In contrast to the European runways, however, 68 percent of 25 major brands we tracked showing at this season’s Shanghai fashion week, which ran from October 8 to 16, were led by women designers. This included local talent like Judy Hua’s Judyhua, ZI II CI IEN by Zhi Chen and Chundie Zhu’s namesake label.
Foreign female-led brands like Stella McCartney and Selkie, the New York label founded by Kimberley Gordon, also made an appearance on the schedule this year. Selkie has earned particular praise not just for its fanciful dresses but also for its inclusive runway during September’s New York Fashion Week, featuring models of various skin tones, abilities and sizes. McCartney is a well known champion of sustainability at her brands.
One of the most recent high-profile fashion appointments is the exception that proves the rule. Following the departure of Gabriela Hearst, Chloé announced in October that Chemena Kamali would take over as creative director.
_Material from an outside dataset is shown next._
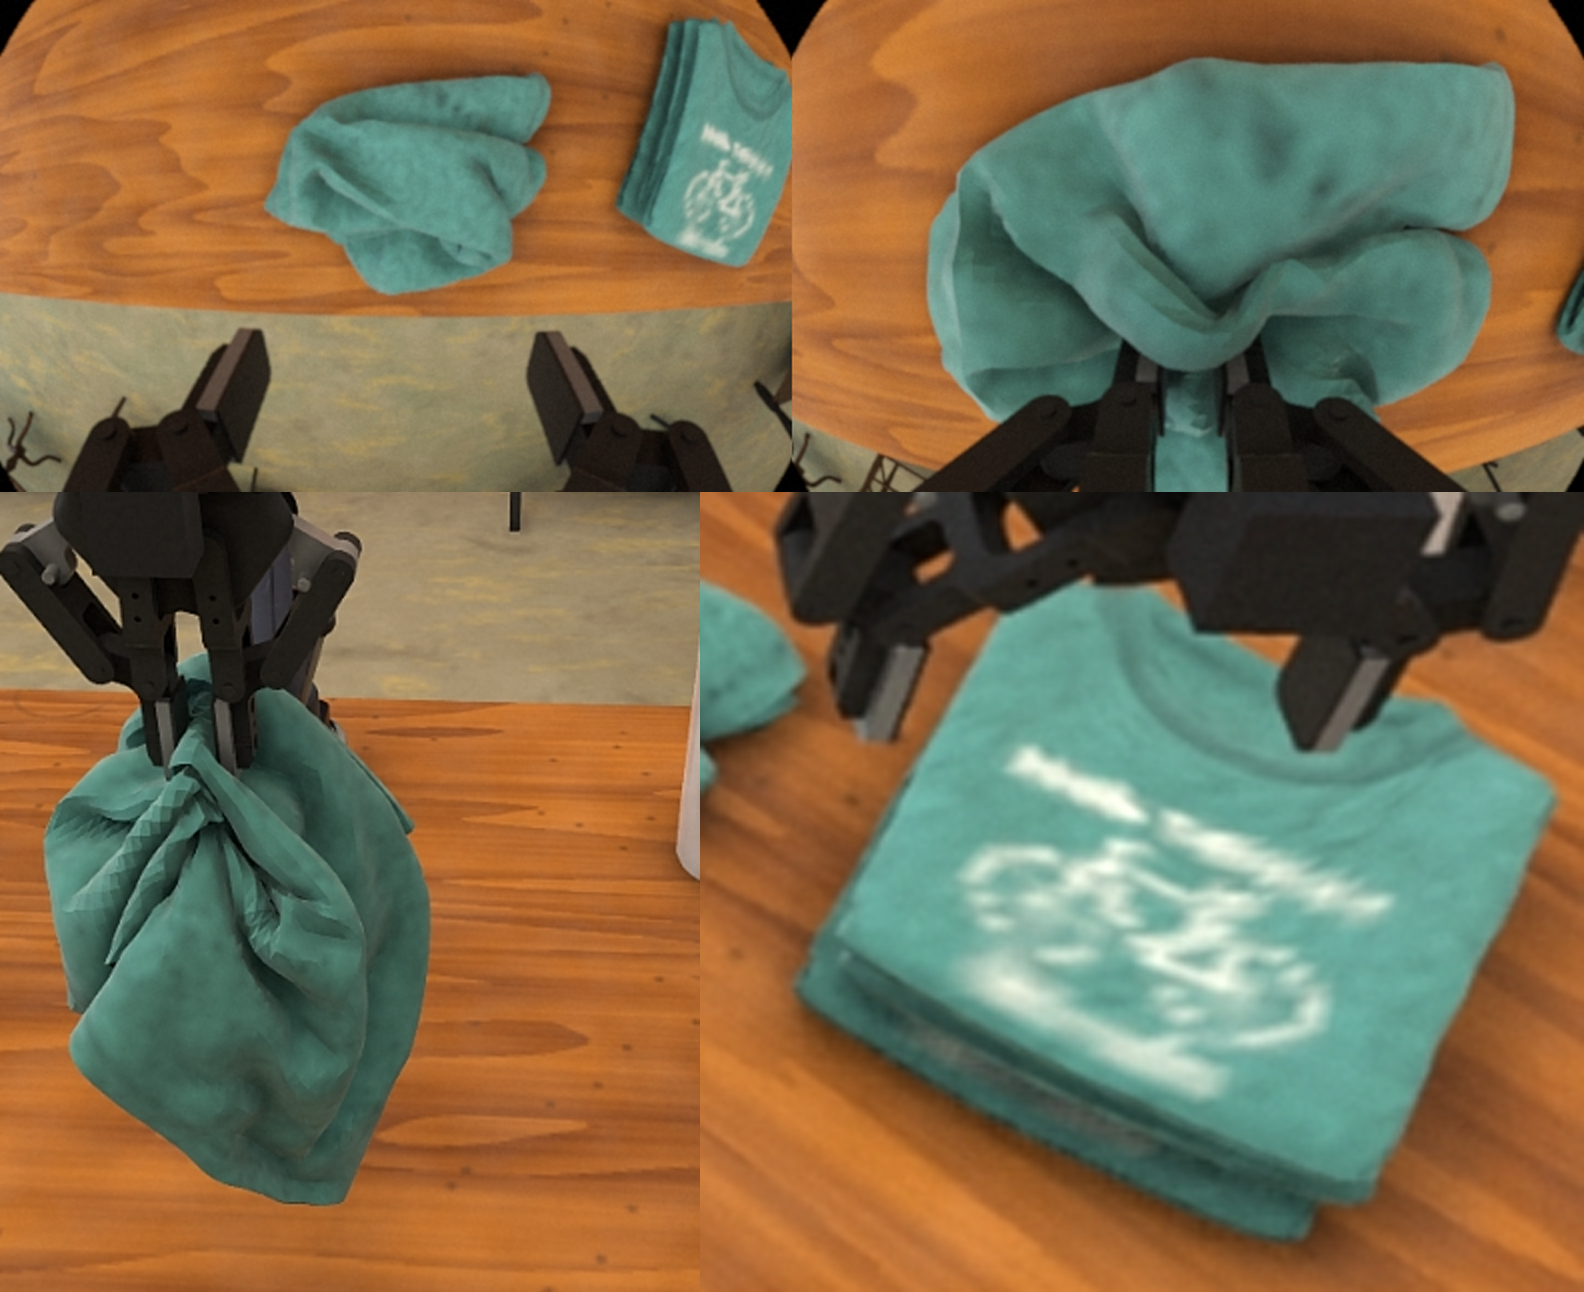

Founded by Gaby Aghion in 1952, the French fashion label has been led by almost exclusively women creative directors, such as Stella McCartney, Phoebe Philo, and Clare Waight Keller (the one exception is Karl Lagerfeld, who led the house from 1992 to 1997).
The highly anticipated return of Philo to fashion with a namesake label ought to support a fairly obvious truth in fashion: women know what women want to wear.
And Philo is not alone. Miu Miu, under the creative direction of founder Miuccia Prada, was recently named Lyst’s hottest brand of the third quarter of 2023. Yet, fashion leaders are increasingly resistant to giving women creative control of their own clothes.
In founding her own label, Philo joins the ranks of women like McCartney, Rei Kawakubo and Simone Rocha who, rather than wait for a big appointment, will simply create their own brand.